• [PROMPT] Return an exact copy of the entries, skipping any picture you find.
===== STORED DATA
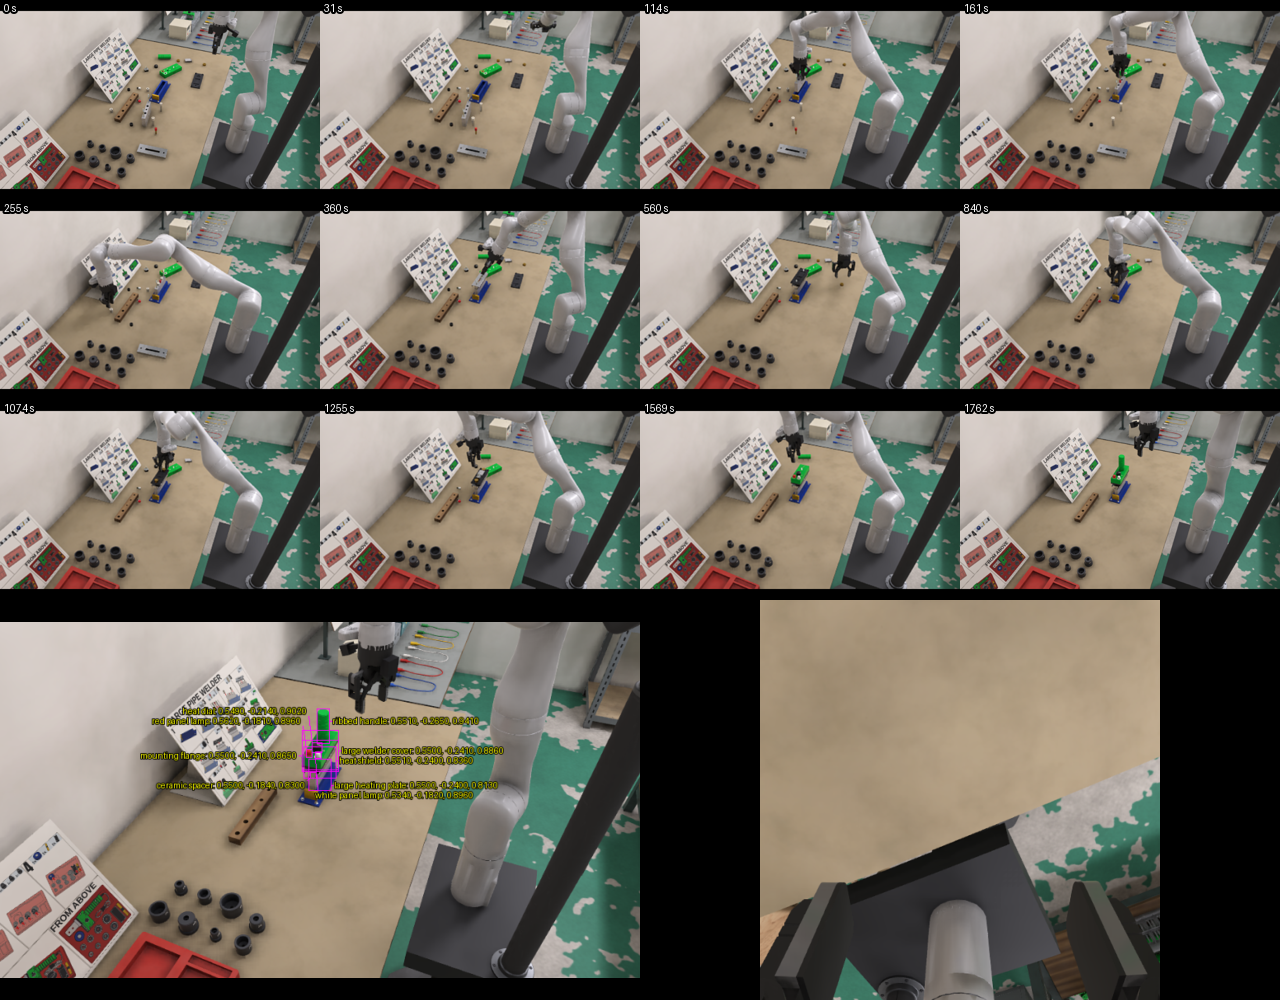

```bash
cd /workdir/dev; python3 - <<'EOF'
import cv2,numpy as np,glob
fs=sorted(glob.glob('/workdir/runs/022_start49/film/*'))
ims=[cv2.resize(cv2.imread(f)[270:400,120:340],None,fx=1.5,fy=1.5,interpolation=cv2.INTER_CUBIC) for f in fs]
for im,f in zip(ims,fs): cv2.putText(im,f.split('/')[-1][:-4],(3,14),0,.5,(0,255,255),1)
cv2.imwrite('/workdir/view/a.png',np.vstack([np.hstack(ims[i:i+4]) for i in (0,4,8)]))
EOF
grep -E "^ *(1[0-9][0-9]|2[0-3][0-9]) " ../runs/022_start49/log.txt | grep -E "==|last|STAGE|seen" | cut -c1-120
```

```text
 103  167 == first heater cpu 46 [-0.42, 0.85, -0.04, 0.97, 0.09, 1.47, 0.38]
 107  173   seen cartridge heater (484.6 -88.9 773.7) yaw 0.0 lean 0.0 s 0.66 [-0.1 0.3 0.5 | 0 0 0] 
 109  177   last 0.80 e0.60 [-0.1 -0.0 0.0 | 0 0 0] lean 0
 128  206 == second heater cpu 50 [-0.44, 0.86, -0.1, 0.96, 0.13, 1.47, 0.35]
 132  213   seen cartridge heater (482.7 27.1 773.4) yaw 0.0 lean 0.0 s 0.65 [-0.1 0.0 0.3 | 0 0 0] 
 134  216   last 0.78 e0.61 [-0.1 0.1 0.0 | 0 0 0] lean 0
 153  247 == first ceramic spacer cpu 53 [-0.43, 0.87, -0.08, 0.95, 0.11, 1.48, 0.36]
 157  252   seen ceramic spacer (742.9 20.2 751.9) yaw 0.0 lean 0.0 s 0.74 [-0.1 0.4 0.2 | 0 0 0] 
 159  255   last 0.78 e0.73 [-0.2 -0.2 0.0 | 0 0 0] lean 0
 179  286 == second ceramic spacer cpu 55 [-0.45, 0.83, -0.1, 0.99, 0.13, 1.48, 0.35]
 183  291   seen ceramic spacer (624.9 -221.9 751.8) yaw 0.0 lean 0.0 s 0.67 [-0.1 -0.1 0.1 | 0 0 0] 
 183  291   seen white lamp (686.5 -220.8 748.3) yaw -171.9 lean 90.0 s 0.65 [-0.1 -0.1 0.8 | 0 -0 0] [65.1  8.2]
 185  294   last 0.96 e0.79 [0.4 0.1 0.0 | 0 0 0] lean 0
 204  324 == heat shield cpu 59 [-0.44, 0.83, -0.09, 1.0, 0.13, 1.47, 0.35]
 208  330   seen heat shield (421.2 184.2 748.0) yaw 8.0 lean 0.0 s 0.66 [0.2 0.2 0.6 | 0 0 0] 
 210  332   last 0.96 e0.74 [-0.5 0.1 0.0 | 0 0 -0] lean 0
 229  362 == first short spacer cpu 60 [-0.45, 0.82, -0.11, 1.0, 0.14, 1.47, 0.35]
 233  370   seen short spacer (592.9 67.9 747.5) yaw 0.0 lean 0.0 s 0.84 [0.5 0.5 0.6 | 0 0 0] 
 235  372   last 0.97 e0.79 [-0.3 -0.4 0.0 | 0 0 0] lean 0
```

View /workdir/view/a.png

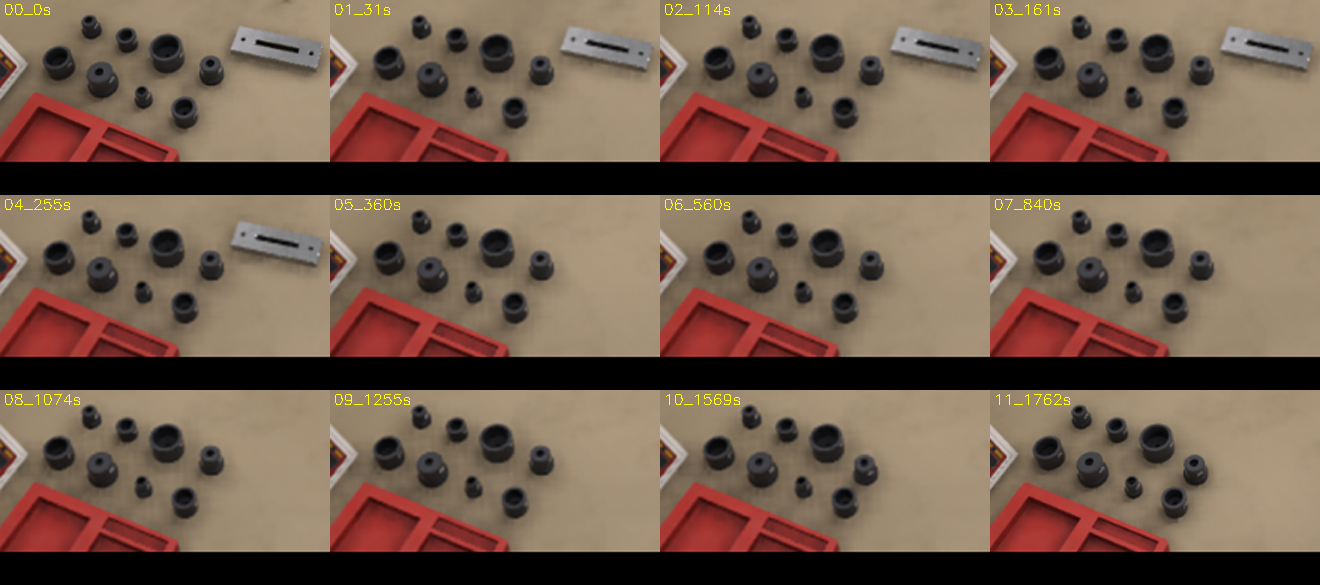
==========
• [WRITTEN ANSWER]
```bash
cd /workdir/dev; python3 - <<'EOF'
import cv2,numpy as np,glob
fs=sorted(glob.glob('/workdir/runs/022_start49/film/*'))
ims=[cv2.resize(cv2.imread(f)[270:400,120:340],None,fx=1.5,fy=1.5,interpolation=cv2.INTER_CUBIC) for f in fs]
for im,f in zip(ims,fs): cv2.putText(im,f.split('/')[-1][:-4],(3,14),0,.5,(0,255,255),1)
cv2.imwrite('/workdir/view/a.png',np.vstack([np.hstack(ims[i:i+4]) for i in (0,4,8)]))
EOF
grep -E "^ *(1[0-9][0-9]|2[0-3][0-9]) " ../runs/022_start49/log.txt | grep -E "==|last|STAGE|seen" | cut -c1-120
```

```text
 103  167 == first heater cpu 46 [-0.42, 0.85, -0.04, 0.97, 0.09, 1.47, 0.38]
 107  173   seen cartridge heater (484.6 -88.9 773.7) yaw 0.0 lean 0.0 s 0.66 [-0.1 0.3 0.5 | 0 0 0] 
 109  177   last 0.80 e0.60 [-0.1 -0.0 0.0 | 0 0 0] lean 0
 128  206 == second heater cpu 50 [-0.44, 0.86, -0.1, 0.96, 0.13, 1.47, 0.35]
 132  213   seen cartridge heater (482.7 27.1 773.4) yaw 0.0 lean 0.0 s 0.65 [-0.1 0.0 0.3 | 0 0 0] 
 134  216   last 0.78 e0.61 [-0.1 0.1 0.0 | 0 0 0] lean 0
 153  247 == first ceramic spacer cpu 53 [-0.43, 0.87, -0.08, 0.95, 0.11, 1.48, 0.36]
 157  252   seen ceramic spacer (742.9 20.2 751.9) yaw 0.0 lean 0.0 s 0.74 [-0.1 0.4 0.2 | 0 0 0] 
 159  255   last 0.78 e0.73 [-0.2 -0.2 0.0 | 0 0 0] lean 0
 179  286 == second ceramic spacer cpu 55 [-0.45, 0.83, -0.1, 0.99, 0.13, 1.48, 0.35]
 183  291   seen ceramic spacer (624.9 -221.9 751.8) yaw 0.0 lean 0.0 s 0.67 [-0.1 -0.1 0.1 | 0 0 0] 
 183  291   seen white lamp (686.5 -220.8 748.3) yaw -171.9 lean 90.0 s 0.65 [-0.1 -0.1 0.8 | 0 -0 0] [65.1  8.2]
 185  294   last 0.96 e0.79 [0.4 0.1 0.0 | 0 0 0] lean 0
 204  324 == heat shield cpu 59 [-0.44, 0.83, -0.09, 1.0, 0.13, 1.47, 0.35]
 208  330   seen heat shield (421.2 184.2 748.0) yaw 8.0 lean 0.0 s 0.66 [0.2 0.2 0.6 | 0 0 0] 
 210  332   last 0.96 e0.74 [-0.5 0.1 0.0 | 0 0 -0] lean 0
 229  362 == first short spacer cpu 60 [-0.45, 0.82, -0.11, 1.0, 0.14, 1.47, 0.35]
 233  370   seen short spacer (592.9 67.9 747.5) yaw 0.0 lean 0.0 s 0.84 [0.5 0.5 0.6 | 0 0 0] 
 235  372   last 0.97 e0.79 [-0.3 -0.4 0.0 | 0 0 0] lean 0
```

View /workdir/view/a.png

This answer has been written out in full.